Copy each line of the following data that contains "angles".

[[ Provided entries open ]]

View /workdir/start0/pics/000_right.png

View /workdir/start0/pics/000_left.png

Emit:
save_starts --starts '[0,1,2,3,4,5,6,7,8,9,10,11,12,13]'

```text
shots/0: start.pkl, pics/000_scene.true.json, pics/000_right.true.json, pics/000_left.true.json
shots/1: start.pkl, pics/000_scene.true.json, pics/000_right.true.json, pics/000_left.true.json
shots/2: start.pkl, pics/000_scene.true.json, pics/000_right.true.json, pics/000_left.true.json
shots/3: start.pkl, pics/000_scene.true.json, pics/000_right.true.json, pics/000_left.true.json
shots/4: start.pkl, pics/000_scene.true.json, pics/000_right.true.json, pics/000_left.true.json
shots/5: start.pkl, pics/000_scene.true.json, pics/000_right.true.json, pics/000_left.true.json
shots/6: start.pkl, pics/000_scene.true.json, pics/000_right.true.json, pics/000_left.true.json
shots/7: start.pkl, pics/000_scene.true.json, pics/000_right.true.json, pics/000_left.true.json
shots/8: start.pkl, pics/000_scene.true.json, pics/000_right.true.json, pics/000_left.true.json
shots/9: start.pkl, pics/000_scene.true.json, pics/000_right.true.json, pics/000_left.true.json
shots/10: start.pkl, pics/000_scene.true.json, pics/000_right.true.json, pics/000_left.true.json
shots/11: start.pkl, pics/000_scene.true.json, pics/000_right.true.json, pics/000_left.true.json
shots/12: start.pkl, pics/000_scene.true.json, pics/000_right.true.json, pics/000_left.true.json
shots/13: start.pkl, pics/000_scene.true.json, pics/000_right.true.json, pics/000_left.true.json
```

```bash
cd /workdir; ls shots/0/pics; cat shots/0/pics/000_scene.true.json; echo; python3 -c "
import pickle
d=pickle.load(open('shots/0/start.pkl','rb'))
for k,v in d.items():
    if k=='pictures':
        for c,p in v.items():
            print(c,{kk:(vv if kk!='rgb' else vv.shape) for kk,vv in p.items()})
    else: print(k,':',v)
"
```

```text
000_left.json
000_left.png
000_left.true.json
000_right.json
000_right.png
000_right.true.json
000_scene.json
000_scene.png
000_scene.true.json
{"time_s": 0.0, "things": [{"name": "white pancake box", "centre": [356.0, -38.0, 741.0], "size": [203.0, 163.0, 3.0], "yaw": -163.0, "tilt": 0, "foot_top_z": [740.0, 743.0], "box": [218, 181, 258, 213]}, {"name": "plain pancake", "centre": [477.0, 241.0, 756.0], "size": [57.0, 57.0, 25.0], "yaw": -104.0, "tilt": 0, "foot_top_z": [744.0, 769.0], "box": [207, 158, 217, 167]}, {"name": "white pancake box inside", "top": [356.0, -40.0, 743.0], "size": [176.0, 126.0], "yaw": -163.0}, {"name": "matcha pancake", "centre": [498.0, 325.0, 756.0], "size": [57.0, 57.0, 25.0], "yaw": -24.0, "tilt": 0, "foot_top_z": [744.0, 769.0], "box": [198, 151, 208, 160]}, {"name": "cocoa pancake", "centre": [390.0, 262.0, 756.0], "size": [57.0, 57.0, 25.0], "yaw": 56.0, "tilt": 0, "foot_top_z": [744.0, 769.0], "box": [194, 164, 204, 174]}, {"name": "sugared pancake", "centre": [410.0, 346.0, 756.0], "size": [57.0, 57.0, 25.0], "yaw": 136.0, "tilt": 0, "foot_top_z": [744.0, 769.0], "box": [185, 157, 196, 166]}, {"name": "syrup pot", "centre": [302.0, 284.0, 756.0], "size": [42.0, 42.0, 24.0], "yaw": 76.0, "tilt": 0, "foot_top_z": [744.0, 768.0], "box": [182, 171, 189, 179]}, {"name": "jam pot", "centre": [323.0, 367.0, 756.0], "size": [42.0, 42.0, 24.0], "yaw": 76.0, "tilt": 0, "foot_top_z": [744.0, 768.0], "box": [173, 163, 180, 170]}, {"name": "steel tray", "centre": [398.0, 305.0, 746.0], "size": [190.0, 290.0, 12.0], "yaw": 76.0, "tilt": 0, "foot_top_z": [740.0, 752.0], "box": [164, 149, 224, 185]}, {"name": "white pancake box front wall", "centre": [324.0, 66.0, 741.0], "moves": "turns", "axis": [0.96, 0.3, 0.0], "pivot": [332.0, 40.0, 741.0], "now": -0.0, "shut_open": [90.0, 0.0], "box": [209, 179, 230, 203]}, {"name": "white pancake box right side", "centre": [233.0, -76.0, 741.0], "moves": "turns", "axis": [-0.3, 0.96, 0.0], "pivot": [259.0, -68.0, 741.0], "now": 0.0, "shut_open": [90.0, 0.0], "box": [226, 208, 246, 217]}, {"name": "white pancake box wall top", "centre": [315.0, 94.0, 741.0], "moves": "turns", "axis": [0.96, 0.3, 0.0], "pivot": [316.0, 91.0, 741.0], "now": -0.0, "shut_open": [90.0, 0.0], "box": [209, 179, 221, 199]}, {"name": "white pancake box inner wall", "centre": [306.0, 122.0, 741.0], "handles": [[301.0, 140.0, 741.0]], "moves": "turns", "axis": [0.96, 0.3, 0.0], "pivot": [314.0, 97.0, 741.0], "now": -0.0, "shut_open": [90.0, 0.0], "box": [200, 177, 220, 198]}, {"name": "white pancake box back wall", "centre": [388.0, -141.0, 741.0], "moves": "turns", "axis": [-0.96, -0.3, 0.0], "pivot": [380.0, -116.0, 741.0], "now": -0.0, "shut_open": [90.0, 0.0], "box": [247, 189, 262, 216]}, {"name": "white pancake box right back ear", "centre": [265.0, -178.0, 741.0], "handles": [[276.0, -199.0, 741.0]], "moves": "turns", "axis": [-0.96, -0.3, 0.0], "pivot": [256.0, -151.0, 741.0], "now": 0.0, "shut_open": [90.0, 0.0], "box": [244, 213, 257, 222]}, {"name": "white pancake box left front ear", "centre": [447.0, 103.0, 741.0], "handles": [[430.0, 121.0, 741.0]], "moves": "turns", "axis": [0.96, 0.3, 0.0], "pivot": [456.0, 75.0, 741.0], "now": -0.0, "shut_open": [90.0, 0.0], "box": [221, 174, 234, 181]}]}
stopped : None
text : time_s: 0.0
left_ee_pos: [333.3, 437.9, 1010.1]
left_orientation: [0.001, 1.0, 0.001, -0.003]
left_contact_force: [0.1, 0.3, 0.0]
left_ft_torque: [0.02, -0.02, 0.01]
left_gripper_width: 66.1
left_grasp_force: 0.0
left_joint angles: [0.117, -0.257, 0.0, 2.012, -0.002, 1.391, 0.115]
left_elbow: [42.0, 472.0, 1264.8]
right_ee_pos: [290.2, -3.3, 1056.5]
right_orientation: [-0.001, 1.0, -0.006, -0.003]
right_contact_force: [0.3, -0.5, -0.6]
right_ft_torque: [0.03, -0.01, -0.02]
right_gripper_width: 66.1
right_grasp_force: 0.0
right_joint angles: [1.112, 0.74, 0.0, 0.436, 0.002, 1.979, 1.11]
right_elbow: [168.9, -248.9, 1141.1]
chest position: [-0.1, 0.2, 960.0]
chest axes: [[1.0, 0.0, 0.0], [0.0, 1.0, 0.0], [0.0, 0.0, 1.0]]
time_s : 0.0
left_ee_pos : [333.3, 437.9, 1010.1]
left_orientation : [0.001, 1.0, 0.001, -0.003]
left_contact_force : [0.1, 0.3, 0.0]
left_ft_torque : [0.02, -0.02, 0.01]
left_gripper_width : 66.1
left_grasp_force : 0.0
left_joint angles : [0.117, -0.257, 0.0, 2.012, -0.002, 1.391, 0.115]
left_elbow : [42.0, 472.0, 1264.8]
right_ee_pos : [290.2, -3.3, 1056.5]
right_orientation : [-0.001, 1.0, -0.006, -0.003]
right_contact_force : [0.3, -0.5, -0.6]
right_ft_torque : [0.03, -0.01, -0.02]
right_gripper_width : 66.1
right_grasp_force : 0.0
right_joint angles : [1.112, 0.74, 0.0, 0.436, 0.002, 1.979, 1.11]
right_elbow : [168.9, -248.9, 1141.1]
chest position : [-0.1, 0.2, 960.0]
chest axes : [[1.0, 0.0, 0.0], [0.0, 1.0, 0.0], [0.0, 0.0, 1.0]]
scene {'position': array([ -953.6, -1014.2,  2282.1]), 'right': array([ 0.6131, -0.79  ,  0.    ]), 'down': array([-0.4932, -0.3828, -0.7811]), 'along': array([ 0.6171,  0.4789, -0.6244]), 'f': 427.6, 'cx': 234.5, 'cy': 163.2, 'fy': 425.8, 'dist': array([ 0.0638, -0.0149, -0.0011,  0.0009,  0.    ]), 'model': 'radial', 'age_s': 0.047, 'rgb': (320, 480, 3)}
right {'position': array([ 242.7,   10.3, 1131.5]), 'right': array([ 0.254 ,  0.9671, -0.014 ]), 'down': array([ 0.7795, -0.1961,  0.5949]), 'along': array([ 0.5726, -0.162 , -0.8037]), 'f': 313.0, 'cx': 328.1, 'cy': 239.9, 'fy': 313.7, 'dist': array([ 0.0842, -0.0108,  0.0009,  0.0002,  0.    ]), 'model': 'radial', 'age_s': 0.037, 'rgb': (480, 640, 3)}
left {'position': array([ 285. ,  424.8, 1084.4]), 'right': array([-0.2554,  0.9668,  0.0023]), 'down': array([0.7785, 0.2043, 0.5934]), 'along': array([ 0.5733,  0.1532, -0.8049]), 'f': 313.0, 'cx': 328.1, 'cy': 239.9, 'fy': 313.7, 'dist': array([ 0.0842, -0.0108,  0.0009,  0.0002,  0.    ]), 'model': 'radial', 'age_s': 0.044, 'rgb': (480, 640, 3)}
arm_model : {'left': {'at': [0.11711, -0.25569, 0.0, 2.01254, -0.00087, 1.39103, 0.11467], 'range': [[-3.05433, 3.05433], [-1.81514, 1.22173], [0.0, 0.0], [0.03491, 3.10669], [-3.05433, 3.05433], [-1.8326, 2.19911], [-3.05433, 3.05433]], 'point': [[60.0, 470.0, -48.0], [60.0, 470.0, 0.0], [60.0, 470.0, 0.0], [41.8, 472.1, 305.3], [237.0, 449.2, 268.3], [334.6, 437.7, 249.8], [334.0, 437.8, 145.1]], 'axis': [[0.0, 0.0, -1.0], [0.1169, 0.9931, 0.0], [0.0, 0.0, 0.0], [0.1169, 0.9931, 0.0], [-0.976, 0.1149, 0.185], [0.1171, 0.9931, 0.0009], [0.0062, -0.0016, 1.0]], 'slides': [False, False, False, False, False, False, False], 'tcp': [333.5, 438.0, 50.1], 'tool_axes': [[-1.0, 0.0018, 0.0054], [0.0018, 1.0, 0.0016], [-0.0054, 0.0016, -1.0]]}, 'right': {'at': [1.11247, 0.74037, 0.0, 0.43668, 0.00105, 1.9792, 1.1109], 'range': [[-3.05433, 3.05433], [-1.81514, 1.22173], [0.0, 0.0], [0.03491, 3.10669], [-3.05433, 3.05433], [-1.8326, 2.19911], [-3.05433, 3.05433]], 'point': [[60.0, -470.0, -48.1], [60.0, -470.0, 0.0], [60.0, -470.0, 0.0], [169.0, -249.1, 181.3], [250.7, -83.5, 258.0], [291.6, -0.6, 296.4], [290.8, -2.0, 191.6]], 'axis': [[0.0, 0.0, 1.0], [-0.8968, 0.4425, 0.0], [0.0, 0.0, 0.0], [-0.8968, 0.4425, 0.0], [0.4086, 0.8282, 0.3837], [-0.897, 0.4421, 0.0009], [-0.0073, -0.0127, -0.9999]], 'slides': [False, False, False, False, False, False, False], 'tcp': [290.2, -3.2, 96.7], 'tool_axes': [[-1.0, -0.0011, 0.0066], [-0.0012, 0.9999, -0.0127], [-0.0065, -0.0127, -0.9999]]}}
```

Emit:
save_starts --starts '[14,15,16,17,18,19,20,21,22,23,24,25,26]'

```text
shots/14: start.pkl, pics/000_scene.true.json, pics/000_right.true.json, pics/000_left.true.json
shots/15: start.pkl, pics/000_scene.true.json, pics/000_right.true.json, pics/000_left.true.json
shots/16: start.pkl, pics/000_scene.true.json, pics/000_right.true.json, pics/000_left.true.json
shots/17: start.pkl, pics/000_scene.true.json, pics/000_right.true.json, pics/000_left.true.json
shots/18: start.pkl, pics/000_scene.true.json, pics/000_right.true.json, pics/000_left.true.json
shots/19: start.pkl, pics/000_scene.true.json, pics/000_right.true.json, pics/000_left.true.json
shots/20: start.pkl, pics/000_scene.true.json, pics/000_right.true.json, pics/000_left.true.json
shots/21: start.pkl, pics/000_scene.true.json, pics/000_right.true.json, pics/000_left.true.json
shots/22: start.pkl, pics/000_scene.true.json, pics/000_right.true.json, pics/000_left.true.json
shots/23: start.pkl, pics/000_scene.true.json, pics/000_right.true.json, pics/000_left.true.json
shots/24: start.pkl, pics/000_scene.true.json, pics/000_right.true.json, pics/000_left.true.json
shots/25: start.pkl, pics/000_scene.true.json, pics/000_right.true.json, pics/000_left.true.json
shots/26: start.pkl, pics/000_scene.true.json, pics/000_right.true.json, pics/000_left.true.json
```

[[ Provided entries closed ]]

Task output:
left_joint angles: [0.117, -0.257, 0.0, 2.012, -0.002, 1.391, 0.115]
right_joint angles: [1.112, 0.74, 0.0, 0.436, 0.002, 1.979, 1.11]
left_joint angles : [0.117, -0.257, 0.0, 2.012, -0.002, 1.391, 0.115]
right_joint angles : [1.112, 0.74, 0.0, 0.436, 0.002, 1.979, 1.11]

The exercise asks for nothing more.